Dosis de felicidad que nunca se parecerán a Ella



No tengo demasiadas ganas de tener esta conversación, pero mi amigo necesita desahogarse. No me importa que me diga lo que quiera, que me cuente lo puta que le parece su ex novia y  lo perfecta que es, si quisiera volver con él. Pero no quiero que me haga preguntas. No quiero que pretenda comparar su caso con el mío. No quiero que me haga recordar.
Pero es mi mejor amigo. 

–Y, dime, ¿qué va a pasar ahora? No creo que pueda volver a sentir algo así por nadie. Joder, no creo que pueda ser como tú; salir de una relación y tirarme a todas las tías que me la pongan dura. 

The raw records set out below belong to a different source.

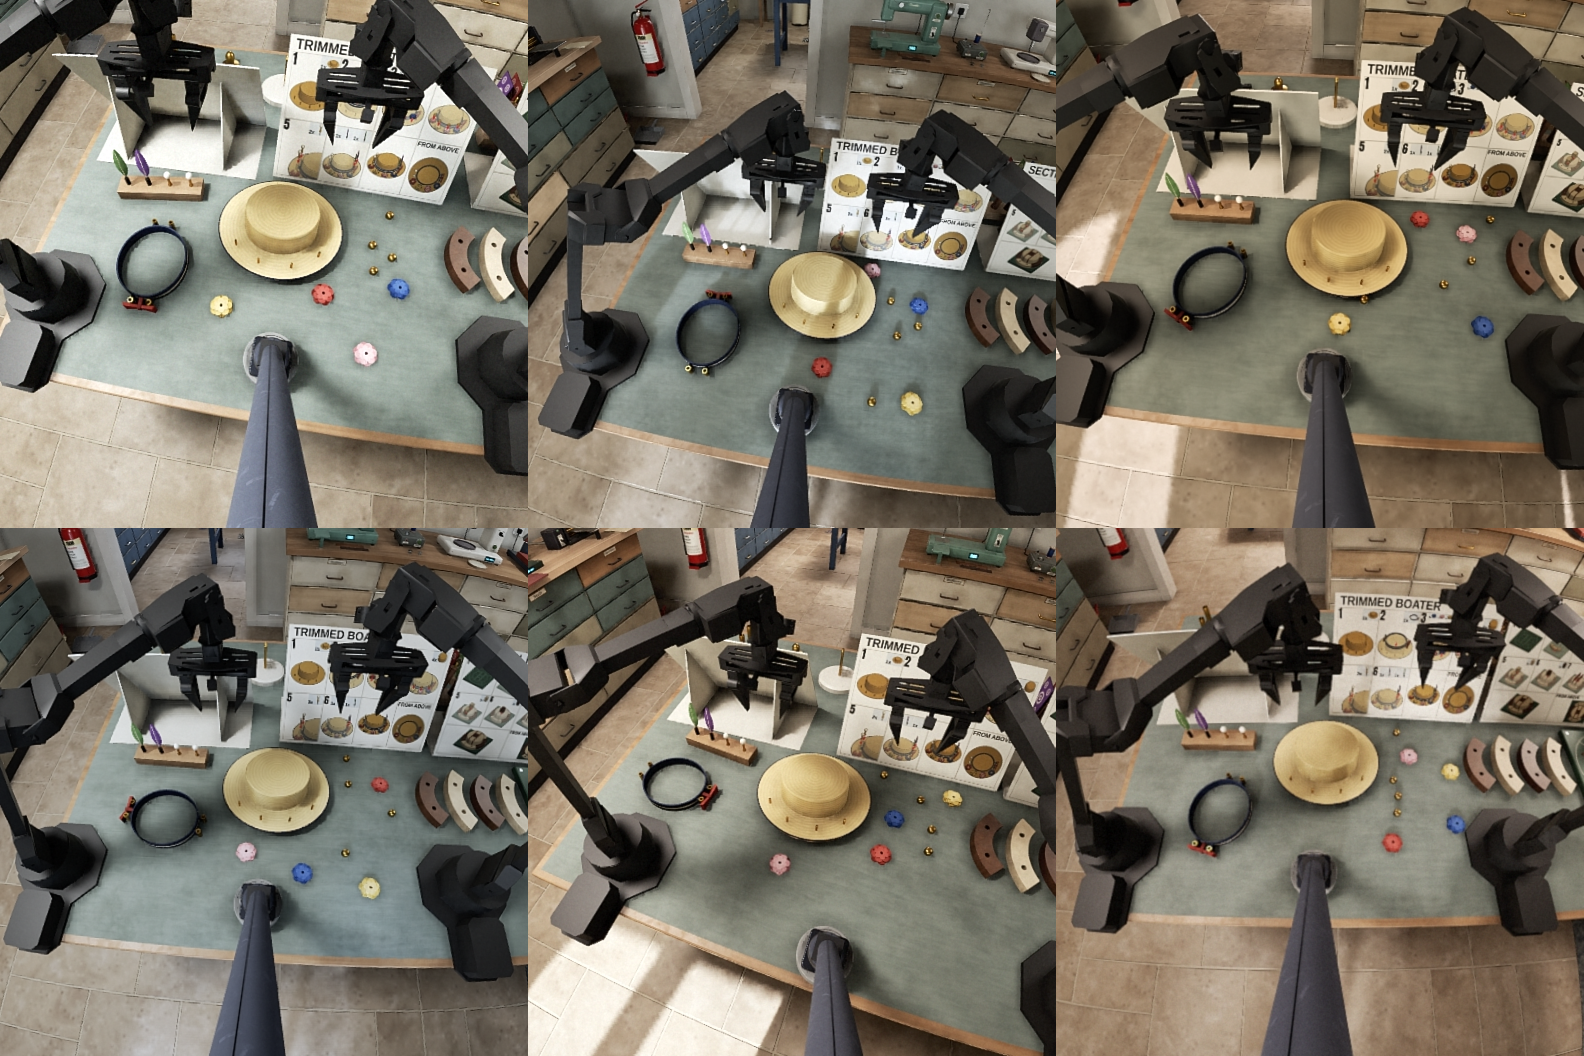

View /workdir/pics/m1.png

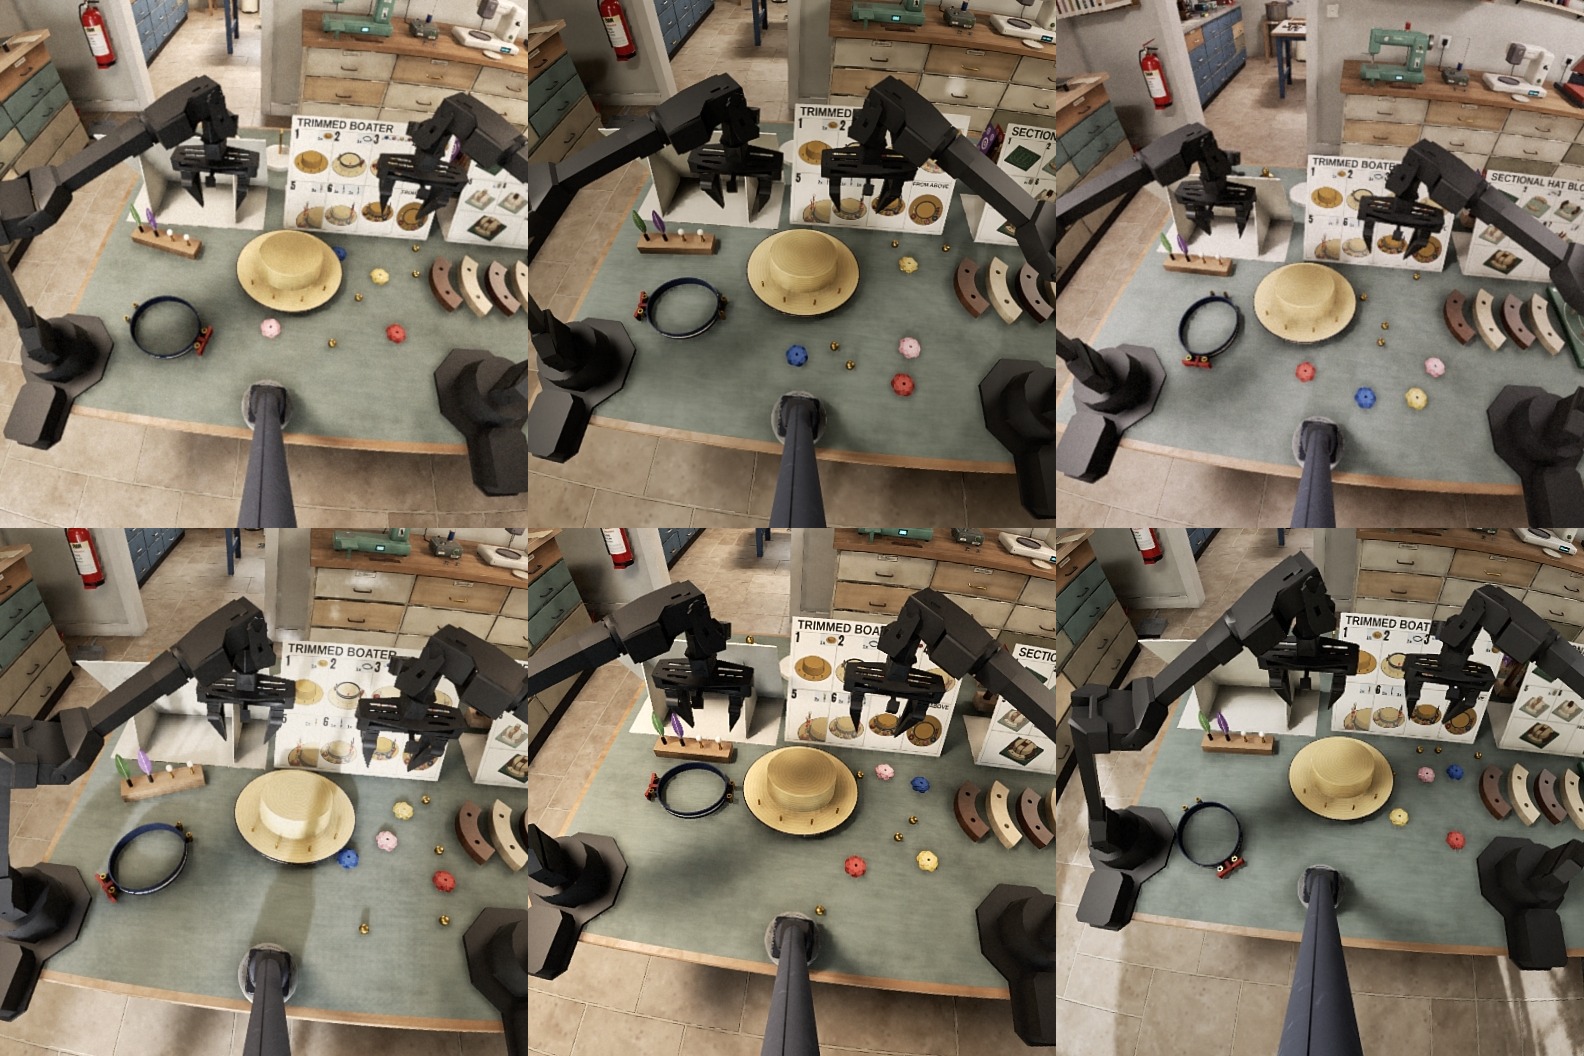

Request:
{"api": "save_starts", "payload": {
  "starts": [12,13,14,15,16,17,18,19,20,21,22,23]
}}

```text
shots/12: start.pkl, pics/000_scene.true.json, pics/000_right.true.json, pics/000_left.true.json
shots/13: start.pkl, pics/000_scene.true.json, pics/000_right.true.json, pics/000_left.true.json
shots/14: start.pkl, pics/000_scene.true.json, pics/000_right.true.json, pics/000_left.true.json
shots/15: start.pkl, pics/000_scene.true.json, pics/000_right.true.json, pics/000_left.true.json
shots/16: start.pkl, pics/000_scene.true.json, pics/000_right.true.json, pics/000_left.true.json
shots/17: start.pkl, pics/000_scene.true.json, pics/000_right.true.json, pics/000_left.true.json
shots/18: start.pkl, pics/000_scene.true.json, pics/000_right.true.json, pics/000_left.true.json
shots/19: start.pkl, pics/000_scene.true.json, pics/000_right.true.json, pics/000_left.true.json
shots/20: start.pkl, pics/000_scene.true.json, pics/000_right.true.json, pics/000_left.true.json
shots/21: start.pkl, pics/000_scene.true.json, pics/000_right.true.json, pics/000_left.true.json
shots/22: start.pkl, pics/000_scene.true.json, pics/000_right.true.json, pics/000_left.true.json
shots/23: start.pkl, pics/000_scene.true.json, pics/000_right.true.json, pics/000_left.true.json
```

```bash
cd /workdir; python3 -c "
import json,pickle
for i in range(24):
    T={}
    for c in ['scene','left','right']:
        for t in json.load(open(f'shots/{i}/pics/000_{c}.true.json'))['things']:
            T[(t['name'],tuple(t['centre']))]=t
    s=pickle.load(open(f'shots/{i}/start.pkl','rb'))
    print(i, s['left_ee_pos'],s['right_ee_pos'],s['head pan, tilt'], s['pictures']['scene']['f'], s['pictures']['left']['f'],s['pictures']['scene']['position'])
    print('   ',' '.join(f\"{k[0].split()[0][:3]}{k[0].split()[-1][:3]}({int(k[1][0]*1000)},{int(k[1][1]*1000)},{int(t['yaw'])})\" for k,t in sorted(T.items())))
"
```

–Es solo sexo –me limito a decir. Los vestuarios masculinos, después de un partido de fútbol, no son el mejor sitio para hablar de estas cosas, pero a él no parece importarle el escenario. 

Me miro en el espejo y me veo algo desmejorado. Diría que la barba está demasiado larga, pero me alegra recordar que es lo que se lleva ahora; puedo descuidar mi aspecto sin llamar la atención. He perdido peso, pero tampoco lo ha notado nadie. 

No sé muy bien lo que mi amigo dice, pero habla de ella; la puta que lo ha dejado por otro, la puta que ama, la puta que hiere. Porque ella es puta, pero él no, a pesar de haberlo sido más que ella. Y él sigue creyendo que tiene razones para odiarla porque lo que hace él “no es lo mismo” que lo parecido que hace ella. No, no es lo mismo, es peor, pero si lo reconoce, se dará cuenta de que la ha perdido. 

–Y tengo ganas de estar con más tías, pero solo en la cama. Tú ya me entiendes… –dice mi amigo. Parece sentirse mal de desear a otras mujeres. Pero lo hace; las desea y las posee–. A ti se te ve bien con tu harén de macizas. 

Por unos instantes, deseo escupirle las verdades de mi soledad, pero no sabría cómo expresar la realidad, ni tengo claro que vaya a servirle de ayuda.

Me gustaría decirle lo feliz que me hace acostarme con una mujer. Esa sensación increíble que me aporta felicidad absoluta. En esos instantes, no hay nadie más que mi felicidad y yo. Ellas solo son el medio para llegar al fin. Nos usamos mutuamente, y eso me hace sentir menos egoísta. Solo quiero que cumplan, que me hagan sentir bien durante un tiempo, porque eso es fácil: la felicidad efímera. Así no pueden fallarme, porque no espero más. Solo un rato de felicidad, y eso todo el mundo lo puede proporcionar. 

Entonces todo termina, antes o después, termina. Me acuesto boca arriba y evito mirarlas. Me regocijo en el placer de los segundos después de la felicidad, y entonces, ésta también se termina. Y tengo ganas de llorar. Tengo ganas de llorar porque antes, con ELLA, era feliz todo el rato, las 24 horas del día, a cada momento, en cada respiro. Feliz de una manera distinta, con cosas distintas, pero feliz, al fin y al cabo. Pero ahora no logro mantener esa felicidad, porque ELLA ya no está. Y nunca más a volver. 

Y yo sigo sobreviviendo, a base de pequeñas dosis de felicidad que nunca se parecerán a ELLA.